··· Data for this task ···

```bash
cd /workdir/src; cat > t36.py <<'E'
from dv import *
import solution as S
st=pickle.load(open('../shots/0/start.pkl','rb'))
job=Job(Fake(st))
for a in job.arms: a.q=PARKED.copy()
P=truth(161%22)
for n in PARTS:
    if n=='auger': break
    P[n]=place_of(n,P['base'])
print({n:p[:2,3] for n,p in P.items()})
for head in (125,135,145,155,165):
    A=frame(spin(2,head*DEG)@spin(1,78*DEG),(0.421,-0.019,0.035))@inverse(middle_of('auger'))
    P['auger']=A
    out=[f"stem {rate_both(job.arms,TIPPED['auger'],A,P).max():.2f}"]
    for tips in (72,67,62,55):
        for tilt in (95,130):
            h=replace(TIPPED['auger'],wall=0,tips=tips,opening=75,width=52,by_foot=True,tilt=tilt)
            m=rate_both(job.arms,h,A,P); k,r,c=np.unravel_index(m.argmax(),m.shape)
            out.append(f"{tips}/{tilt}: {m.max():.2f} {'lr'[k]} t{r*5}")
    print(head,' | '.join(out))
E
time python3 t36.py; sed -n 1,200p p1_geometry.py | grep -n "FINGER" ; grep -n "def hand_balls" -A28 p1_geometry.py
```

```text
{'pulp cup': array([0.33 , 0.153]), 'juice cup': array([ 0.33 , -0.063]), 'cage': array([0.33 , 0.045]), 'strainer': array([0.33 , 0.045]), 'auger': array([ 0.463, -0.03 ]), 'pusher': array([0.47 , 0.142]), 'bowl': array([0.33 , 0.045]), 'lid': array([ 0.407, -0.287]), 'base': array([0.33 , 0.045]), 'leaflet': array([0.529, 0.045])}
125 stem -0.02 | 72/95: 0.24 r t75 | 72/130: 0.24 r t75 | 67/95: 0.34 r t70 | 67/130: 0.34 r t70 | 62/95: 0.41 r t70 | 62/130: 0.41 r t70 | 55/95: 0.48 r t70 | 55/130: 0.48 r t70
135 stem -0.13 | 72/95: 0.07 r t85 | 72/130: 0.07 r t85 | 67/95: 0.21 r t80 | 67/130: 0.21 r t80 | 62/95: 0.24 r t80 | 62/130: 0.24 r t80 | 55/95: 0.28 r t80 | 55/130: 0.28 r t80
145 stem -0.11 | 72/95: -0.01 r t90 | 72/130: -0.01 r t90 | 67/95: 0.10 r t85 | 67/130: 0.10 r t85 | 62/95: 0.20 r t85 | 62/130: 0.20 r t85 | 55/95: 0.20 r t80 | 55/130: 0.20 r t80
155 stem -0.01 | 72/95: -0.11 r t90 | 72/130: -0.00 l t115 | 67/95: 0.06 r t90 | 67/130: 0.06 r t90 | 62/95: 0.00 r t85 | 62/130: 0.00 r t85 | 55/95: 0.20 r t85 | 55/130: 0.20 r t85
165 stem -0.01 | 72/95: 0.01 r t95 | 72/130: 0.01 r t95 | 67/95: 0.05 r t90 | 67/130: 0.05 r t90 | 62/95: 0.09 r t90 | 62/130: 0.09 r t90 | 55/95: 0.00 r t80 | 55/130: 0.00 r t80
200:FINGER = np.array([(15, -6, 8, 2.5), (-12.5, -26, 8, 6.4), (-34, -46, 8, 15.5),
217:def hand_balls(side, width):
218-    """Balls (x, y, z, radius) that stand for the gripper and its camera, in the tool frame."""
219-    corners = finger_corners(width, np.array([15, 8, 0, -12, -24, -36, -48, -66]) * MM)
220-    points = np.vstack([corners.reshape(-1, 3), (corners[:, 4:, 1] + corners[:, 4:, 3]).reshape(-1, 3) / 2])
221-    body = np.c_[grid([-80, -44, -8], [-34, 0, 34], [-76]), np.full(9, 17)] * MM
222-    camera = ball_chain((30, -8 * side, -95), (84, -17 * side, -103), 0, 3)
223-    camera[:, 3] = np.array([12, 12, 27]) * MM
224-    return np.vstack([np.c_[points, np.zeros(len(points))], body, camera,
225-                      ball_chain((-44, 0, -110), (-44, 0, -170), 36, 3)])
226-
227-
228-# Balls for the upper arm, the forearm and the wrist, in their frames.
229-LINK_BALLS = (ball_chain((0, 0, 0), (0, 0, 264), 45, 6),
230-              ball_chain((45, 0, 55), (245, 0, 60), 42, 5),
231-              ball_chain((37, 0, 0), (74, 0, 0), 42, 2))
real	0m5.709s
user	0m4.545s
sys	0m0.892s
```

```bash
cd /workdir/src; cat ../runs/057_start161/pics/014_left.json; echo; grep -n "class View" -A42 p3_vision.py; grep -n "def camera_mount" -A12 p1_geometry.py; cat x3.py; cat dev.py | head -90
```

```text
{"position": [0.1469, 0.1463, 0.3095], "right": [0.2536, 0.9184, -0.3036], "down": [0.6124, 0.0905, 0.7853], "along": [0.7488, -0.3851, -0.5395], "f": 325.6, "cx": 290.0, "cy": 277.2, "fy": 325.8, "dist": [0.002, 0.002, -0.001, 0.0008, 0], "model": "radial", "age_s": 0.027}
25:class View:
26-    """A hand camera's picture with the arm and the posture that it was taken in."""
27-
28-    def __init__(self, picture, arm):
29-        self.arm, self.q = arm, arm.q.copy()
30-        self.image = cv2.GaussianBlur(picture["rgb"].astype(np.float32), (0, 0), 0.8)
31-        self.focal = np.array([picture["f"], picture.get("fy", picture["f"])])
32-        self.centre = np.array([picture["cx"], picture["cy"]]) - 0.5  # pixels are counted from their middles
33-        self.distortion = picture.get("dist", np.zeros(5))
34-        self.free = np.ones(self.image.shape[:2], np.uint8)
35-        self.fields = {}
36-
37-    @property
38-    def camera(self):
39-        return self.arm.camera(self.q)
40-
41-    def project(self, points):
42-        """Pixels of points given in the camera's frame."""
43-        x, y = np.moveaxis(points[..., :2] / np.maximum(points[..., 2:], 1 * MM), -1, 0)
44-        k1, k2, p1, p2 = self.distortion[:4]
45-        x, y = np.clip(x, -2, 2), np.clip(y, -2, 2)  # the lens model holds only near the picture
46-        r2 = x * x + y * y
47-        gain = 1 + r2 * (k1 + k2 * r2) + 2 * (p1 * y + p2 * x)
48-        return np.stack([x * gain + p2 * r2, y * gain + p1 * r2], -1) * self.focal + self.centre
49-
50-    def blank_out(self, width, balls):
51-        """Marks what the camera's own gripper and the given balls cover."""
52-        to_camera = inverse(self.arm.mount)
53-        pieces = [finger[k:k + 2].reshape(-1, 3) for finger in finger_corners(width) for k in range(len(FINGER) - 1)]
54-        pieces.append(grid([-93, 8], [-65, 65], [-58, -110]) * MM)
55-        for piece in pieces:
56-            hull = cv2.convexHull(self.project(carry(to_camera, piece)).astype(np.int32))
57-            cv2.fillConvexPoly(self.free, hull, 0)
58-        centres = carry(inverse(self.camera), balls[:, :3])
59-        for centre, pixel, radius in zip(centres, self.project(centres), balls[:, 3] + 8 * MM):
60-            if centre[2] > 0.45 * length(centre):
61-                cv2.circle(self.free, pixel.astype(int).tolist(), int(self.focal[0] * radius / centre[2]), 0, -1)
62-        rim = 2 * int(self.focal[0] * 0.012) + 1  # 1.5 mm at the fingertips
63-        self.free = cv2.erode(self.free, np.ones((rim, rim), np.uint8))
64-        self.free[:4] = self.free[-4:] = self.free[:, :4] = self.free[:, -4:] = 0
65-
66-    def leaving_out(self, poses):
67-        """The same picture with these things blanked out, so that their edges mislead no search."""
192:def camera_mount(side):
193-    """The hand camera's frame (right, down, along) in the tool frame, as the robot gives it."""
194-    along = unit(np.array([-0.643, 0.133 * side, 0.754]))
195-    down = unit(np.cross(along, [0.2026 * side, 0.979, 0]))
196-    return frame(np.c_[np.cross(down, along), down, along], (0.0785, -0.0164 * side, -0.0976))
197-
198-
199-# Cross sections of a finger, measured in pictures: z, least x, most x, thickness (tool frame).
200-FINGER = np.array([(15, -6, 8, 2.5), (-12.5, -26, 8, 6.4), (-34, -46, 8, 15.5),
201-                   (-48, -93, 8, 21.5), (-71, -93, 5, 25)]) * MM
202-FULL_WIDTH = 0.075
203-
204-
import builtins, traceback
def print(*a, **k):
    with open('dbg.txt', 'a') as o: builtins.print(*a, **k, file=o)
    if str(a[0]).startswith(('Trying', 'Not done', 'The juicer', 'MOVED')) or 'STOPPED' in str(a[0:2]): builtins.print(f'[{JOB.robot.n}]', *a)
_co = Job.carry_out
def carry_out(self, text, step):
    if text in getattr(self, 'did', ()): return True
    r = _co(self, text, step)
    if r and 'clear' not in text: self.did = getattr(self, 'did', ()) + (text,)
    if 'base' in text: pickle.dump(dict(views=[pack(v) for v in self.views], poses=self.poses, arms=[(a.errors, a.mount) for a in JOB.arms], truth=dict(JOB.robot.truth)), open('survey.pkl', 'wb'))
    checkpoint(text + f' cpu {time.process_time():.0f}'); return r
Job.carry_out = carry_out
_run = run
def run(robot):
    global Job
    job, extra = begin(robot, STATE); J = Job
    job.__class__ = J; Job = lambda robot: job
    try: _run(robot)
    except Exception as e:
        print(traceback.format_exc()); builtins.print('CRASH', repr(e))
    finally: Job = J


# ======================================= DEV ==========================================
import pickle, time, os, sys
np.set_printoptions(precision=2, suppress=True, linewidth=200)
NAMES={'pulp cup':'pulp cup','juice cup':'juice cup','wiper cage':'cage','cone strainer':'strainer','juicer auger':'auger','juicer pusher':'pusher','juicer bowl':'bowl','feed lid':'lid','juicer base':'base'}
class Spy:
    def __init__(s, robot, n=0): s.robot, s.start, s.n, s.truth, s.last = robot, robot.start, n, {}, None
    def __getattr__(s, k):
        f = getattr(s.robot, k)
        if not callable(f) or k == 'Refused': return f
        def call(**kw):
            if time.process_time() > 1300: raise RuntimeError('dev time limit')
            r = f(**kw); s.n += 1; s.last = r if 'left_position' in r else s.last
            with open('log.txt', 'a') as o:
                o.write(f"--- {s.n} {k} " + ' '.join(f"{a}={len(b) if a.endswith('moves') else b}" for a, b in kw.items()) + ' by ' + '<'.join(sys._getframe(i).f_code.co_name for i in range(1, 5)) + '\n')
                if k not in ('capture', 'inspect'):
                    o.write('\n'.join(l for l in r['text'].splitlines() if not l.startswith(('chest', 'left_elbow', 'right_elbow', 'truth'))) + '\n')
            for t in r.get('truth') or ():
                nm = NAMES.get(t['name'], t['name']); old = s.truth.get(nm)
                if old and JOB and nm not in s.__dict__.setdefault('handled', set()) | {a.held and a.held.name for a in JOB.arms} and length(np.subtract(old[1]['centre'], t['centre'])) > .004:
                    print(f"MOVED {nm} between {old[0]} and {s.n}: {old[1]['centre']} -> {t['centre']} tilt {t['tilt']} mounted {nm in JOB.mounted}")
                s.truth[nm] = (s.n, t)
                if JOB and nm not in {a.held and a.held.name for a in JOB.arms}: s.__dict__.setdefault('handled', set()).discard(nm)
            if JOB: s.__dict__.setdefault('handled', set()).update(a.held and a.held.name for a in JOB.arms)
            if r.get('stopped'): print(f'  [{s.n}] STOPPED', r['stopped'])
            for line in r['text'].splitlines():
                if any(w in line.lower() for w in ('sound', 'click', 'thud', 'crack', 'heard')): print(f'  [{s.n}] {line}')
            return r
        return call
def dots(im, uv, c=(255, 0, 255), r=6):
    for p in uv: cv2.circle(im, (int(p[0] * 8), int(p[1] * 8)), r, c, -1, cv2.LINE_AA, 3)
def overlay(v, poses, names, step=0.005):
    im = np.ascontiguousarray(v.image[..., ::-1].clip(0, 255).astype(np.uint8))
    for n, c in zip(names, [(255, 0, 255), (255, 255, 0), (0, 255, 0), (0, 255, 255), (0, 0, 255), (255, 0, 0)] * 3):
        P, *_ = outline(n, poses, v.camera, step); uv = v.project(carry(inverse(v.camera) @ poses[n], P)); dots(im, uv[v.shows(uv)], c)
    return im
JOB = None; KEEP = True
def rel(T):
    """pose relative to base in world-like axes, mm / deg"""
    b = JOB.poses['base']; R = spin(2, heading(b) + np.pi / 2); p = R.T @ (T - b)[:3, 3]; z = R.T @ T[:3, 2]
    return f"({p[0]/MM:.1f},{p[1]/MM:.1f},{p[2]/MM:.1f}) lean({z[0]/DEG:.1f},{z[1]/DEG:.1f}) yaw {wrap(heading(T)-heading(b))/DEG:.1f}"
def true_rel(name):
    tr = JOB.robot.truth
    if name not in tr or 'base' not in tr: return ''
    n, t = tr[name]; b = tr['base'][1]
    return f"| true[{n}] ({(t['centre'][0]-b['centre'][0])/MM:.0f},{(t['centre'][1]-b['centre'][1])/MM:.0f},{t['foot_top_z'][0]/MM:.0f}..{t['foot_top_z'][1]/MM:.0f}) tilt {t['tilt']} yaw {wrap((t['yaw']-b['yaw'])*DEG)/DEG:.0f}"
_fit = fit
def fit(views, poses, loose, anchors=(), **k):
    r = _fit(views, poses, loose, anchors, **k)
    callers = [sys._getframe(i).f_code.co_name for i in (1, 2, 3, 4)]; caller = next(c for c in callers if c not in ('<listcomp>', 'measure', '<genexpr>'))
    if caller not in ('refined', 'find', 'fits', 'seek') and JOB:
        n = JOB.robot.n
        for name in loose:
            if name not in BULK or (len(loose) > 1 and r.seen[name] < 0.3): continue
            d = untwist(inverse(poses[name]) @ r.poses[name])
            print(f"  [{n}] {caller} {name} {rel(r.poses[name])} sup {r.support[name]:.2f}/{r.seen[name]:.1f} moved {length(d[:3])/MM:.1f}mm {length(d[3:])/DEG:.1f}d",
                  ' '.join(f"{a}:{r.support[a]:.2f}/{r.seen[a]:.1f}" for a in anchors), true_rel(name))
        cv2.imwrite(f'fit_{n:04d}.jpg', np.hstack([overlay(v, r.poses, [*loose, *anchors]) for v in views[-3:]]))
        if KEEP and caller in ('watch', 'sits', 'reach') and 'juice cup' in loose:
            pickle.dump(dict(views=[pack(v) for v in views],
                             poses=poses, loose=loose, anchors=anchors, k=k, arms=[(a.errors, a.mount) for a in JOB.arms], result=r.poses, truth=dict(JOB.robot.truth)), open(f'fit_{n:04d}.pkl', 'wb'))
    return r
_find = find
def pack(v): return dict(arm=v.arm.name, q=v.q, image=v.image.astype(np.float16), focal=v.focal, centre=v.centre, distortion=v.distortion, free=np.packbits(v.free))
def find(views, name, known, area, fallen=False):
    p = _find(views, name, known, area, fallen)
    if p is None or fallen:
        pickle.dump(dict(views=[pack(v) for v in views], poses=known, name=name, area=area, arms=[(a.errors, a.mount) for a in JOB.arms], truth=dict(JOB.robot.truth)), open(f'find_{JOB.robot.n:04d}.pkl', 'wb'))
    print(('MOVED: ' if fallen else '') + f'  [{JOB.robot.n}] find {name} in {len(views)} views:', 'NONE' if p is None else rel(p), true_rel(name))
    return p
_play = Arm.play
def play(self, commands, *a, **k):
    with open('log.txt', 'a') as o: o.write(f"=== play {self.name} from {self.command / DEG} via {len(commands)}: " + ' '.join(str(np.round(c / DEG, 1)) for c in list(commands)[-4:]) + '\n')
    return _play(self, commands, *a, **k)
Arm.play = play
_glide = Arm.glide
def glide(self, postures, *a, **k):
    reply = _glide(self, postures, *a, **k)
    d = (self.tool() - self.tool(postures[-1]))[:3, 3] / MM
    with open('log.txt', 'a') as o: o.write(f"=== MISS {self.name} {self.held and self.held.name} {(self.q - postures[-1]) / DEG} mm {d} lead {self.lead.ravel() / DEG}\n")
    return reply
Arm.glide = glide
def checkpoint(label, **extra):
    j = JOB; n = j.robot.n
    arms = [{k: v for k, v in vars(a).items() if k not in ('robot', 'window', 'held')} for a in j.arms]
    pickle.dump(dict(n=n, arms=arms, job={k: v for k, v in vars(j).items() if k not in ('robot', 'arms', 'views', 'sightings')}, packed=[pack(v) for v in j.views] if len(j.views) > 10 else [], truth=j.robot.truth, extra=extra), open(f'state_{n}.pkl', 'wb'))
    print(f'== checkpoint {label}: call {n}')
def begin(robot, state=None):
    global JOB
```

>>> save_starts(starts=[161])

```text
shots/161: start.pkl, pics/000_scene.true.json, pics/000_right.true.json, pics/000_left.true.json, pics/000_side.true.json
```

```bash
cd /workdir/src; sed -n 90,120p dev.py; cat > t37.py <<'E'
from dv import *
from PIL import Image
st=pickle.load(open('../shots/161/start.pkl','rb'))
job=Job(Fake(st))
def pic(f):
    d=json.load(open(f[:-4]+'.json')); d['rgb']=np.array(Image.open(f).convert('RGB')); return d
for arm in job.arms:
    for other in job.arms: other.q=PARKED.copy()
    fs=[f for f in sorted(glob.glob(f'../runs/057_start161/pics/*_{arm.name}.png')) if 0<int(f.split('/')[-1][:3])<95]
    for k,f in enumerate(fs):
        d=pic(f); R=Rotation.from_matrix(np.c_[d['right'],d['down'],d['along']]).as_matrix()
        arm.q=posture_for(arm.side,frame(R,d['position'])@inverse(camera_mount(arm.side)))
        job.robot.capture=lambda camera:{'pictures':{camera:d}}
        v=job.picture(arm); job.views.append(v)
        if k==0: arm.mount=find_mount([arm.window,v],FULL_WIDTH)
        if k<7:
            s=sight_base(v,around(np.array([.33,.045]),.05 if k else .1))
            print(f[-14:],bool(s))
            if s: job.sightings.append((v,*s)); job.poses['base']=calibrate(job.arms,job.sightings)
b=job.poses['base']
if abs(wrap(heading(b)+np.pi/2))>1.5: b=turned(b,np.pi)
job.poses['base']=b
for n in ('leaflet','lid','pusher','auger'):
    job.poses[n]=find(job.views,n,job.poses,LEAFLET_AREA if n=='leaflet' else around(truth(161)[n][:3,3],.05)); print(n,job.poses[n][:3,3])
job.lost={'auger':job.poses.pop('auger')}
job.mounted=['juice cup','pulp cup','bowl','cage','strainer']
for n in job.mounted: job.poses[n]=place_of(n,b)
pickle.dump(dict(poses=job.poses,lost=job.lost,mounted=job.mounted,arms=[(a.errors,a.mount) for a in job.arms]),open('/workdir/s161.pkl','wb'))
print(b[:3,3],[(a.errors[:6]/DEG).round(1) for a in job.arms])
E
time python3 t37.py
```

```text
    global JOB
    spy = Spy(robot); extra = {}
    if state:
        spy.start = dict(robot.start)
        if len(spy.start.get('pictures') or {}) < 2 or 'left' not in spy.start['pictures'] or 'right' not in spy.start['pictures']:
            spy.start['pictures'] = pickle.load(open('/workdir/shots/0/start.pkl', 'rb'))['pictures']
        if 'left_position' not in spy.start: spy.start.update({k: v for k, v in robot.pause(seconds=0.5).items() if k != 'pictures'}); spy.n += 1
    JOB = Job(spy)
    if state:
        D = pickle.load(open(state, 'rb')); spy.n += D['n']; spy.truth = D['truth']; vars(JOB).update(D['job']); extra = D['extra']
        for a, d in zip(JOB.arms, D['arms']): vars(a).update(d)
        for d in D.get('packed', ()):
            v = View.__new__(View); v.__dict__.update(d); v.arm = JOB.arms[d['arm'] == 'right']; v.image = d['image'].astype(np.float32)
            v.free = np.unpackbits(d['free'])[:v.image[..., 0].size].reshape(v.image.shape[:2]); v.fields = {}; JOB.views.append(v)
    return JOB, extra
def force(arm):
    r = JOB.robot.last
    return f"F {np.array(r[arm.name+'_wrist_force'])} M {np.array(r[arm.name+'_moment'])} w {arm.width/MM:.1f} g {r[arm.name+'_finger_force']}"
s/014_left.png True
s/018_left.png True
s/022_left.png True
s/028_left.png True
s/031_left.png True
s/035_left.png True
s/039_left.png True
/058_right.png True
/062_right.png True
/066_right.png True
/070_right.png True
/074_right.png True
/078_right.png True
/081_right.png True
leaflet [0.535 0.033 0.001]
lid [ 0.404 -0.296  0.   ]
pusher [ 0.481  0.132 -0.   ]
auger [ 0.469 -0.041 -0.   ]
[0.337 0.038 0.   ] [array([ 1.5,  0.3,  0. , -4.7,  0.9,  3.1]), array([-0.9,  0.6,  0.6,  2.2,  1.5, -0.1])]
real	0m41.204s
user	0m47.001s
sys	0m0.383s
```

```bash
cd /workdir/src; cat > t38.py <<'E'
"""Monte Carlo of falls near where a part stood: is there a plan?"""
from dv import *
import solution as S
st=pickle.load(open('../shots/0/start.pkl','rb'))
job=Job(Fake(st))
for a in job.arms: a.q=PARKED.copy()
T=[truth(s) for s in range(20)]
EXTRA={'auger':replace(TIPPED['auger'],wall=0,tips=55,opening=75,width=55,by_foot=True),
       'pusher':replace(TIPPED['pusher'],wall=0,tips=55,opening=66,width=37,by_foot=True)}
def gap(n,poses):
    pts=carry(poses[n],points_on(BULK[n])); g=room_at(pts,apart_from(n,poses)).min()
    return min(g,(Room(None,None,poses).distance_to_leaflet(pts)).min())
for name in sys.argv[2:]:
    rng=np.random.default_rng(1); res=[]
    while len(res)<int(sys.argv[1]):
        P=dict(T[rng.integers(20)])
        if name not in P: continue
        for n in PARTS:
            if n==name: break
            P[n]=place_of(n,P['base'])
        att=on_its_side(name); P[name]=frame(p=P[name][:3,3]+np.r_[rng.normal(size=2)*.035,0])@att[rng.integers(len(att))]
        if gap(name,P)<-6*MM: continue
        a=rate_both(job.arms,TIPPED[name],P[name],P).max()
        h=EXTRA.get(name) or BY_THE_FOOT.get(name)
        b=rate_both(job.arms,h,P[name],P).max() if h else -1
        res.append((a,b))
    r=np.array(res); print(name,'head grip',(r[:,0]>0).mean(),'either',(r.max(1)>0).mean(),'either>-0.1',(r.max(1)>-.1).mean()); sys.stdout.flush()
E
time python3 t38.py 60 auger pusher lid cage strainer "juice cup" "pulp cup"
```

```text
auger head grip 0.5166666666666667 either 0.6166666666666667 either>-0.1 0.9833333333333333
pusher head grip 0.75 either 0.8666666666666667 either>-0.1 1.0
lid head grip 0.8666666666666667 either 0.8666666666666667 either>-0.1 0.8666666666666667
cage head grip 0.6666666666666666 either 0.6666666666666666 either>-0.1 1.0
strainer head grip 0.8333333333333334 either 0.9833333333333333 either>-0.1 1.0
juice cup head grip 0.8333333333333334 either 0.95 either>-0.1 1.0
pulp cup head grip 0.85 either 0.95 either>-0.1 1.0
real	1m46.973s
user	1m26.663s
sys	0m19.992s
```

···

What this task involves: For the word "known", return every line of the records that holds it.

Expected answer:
def find(views, name, known, area, fallen=False):
    p = _find(views, name, known, area, fallen)
        pickle.dump(dict(views=[pack(v) for v in views], poses=known, name=name, area=area, arms=[(a.errors, a.mount) for a in JOB.arms], truth=dict(JOB.robot.truth)), open(f'find_{JOB.robot.n:04d}.pkl', 'wb'))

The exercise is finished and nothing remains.